A retrospective clinical study by Konduri et al. investigated the effects of intravenous thrombolysis (IVT) by alteplase on late ischemic lesion growth. ¹⁶ While alteplase doubtlessly has considerable benefits in acute ischemic stroke treatment, neurotoxic and lesion-promoting aspects have also been discussed, suggesting a potential link to incompletely understood subacute lesion growth. Konduri et al. investigated 116 patients from the MR CLEAN-NO trial, 63 of whom received IVT and 53 were treated by endovascular thrombectomy. No association between IVT and subacute lesion growth could be established by analyzing CT scans performed 24 hours and one week following stroke and thrombolysis.

Li and colleagues focused on unfavorable venous outflow (UVO) in ischemic stroke, as VO is related to cerebral edema and poor functional outcomes.^17,18 They retrospectively investigated 102 stroke patients with large vessel occlusion who underwent reperfusion therapy, revealing that microvascular dysfunction as measured by extravascular-extracellular volume fraction and poor arterial collateral filling could independently predict UVO. ¹⁹ Their results suggest that microvascular dysfunction may be a UVO cause.

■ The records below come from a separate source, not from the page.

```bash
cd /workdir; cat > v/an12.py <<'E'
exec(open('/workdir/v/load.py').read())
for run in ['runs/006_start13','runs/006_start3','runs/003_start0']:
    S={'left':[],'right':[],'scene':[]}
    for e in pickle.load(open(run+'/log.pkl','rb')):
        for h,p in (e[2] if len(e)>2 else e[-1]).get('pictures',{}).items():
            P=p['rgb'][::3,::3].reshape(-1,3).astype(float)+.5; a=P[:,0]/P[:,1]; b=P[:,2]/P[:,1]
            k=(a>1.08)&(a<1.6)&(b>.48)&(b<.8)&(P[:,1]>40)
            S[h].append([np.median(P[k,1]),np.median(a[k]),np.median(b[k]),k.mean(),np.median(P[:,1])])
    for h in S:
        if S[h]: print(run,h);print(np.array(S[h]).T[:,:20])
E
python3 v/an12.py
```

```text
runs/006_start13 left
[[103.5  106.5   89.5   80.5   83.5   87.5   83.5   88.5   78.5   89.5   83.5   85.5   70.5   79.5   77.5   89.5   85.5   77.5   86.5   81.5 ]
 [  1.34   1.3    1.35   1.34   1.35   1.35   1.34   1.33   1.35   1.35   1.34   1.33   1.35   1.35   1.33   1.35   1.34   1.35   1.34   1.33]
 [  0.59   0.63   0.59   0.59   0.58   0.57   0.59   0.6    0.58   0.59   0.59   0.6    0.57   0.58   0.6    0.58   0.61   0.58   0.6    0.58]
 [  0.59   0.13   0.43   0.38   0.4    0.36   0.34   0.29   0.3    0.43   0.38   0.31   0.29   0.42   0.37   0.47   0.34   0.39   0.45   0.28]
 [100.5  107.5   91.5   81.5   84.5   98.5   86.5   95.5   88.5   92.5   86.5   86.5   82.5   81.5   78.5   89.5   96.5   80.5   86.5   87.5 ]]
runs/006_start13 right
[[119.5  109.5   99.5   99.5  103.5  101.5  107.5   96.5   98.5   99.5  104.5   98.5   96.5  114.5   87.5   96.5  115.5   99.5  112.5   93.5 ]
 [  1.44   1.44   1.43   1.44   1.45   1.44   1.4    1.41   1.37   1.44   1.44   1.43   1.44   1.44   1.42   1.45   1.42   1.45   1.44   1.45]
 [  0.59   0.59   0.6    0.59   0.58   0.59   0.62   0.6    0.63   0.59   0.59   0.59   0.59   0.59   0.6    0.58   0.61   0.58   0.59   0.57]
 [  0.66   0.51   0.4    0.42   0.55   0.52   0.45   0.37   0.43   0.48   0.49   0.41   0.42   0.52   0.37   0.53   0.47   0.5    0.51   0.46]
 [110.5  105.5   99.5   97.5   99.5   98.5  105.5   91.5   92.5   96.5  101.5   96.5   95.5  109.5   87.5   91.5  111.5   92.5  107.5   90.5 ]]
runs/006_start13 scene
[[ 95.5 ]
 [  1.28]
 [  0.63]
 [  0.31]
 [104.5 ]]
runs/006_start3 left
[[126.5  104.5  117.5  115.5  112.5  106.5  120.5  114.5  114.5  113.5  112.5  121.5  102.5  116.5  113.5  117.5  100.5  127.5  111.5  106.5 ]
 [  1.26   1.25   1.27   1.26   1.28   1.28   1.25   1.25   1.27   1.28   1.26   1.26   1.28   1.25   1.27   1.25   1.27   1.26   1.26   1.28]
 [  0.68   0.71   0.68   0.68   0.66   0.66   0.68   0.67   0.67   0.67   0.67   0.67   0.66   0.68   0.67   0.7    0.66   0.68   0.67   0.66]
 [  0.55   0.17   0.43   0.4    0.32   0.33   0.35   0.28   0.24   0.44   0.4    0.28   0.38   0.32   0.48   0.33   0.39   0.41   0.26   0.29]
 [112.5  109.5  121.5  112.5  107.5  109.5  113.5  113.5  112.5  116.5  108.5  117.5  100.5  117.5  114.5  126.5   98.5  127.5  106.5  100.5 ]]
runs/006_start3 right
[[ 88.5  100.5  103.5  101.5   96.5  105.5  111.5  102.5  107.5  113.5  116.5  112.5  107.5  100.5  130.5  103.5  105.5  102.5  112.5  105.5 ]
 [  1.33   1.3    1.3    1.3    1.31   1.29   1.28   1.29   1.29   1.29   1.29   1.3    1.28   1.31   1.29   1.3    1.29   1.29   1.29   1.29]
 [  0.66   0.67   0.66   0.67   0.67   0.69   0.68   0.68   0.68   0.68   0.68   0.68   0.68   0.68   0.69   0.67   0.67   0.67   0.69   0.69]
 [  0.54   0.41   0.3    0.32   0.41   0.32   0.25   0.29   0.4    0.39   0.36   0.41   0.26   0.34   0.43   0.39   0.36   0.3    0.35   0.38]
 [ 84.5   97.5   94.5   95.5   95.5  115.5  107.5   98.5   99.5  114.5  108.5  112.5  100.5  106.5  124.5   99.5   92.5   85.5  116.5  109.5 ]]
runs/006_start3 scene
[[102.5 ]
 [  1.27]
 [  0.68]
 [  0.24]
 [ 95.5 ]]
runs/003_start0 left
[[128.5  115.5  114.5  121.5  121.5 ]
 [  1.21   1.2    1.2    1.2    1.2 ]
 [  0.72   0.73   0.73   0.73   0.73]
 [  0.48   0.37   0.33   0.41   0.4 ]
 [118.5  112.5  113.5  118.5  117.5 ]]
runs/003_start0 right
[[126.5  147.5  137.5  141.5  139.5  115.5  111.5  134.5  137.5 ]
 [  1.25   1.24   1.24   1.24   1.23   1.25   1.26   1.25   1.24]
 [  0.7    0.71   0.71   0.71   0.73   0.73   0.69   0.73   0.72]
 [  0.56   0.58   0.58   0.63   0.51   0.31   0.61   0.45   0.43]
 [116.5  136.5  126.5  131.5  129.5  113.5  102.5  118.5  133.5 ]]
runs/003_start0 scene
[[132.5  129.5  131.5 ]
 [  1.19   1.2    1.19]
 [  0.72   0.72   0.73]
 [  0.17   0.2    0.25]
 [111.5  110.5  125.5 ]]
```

Cao et al. reported urea removal index and hemoglobin levels were suitable predictors of cerebral atrophy in maintenance-hemodialysis patients. ²⁰

Although the clinical studies presented in this special collection provided intriguing new insights into mechanisms of cerebrovascular diseases and related diagnostic and therapeutic opportunities, prospective investigations in multi-center studies with larger cohort sizes will be needed to verify reported findings.

The application of arterial spin labeling (ASL), which is increasingly used to quantitatively assess cerebral blood flow (CBF) in cognitive impairment and other neurovascular diseases, ²¹ is also covered in this collection. Zhao and colleagues utilized ASL to examine hemodynamics in 52 Moyamoya patients. They detected improved cerebrovascular reserve after revascularization surgery and showed that ASL could effectively examine vascular hemodynamics in Moyamoya. ²²

Singh et al. assessed the effect of methylene blue, a drug with potential neuroprotective and antioxidant effects, on brain perfusion and metabolism in healthy humans and rats using ASL and blood oxygenation level dependent functional magnetic resonance imaging (BOLD-fMRI). Unexpectedly, they observed reduced CBF and cerebral metabolic rate of oxygen. They assume that these findings, consistent between species and dose-dependent, may be related to the relatively high doses of methylene blue used. ²³

In summary, the findings presented in this special collection may pave the way toward novel diagnostic and treatment strategies for cerebrovascular diseases. Nevertheless, these interesting contributions represent small steps toward clinical application, and some findings still await verification in large-scale clinical studies.